Eventually, members of the Dante club catch onto the clues that the murders are inspired by Dante, and thus launch their own investigation into the catching the killer. At this point the book starts to flow quite nicely and more quickly, and it was hard to put down. It was a properly constructed murder mystery, with enough false but promising leads to be interesting and creepy. The book is long and flowing, the murders are described in great and horrifying detail very vividly.
Paralleling The Club’s search for the killer, the police of course have their own investigation, which is making slower progress, but the intuition of one promising officer Rey, the first African-American patrolmen in Boston, leads them in the right direction. Eventually, due to political pressure the police investigation is stalled, and Rey joins up with the Club to aid in their search. Once the final major clue is discovered, and search intensifies, I appreciated the way Pearl ties in the events of that time period as a motive for the murders. It is somewhat unexpected, ties in nicely with Dante's time period as well, and makes a general political statement about the current events of that time - although it is an age-old problem.

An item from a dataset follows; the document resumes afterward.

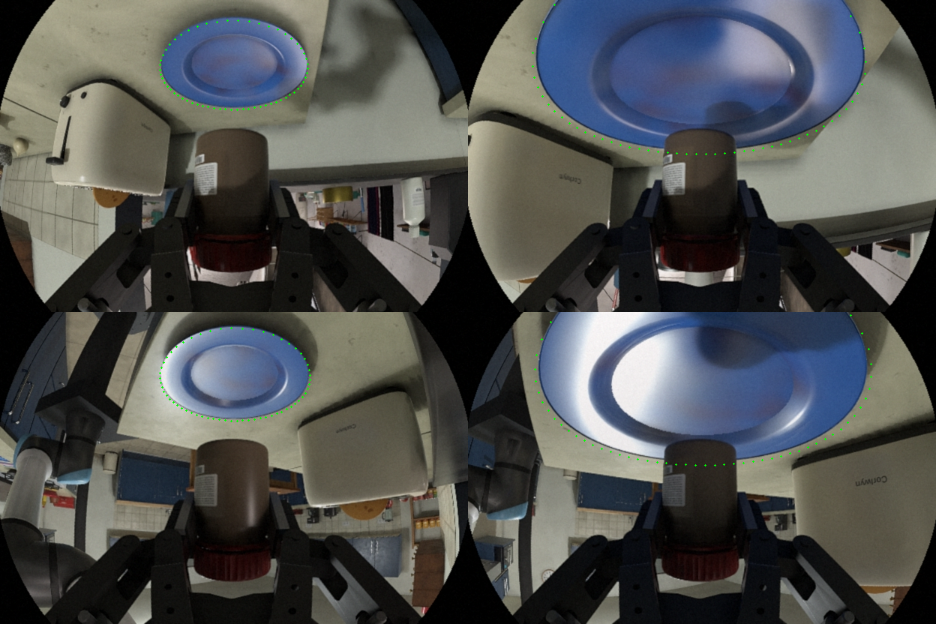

Pearl’s writing style is not to be reckoned with. It very much has the old-world feeling of being written in the 19th century. He nails the dialogue and the conversation of the times as formal but without going overboard. On the other hand, he is an odd writer. He can jump from one scene to the next without a break in paragraph and without inflection in the language as to signal a change in scenery or time. This made it a slow read, as every word has to be read carefully or you can completely miss a scene. I found myself re-reading many pages because I had missed just a few words. While I appreciated the delicateness of the prose, it made for many confusing moments. In summary, at the beginning of this book, I almost hated it, by the end, quite liked it, and was thinking whether Pearl had any other books I could read.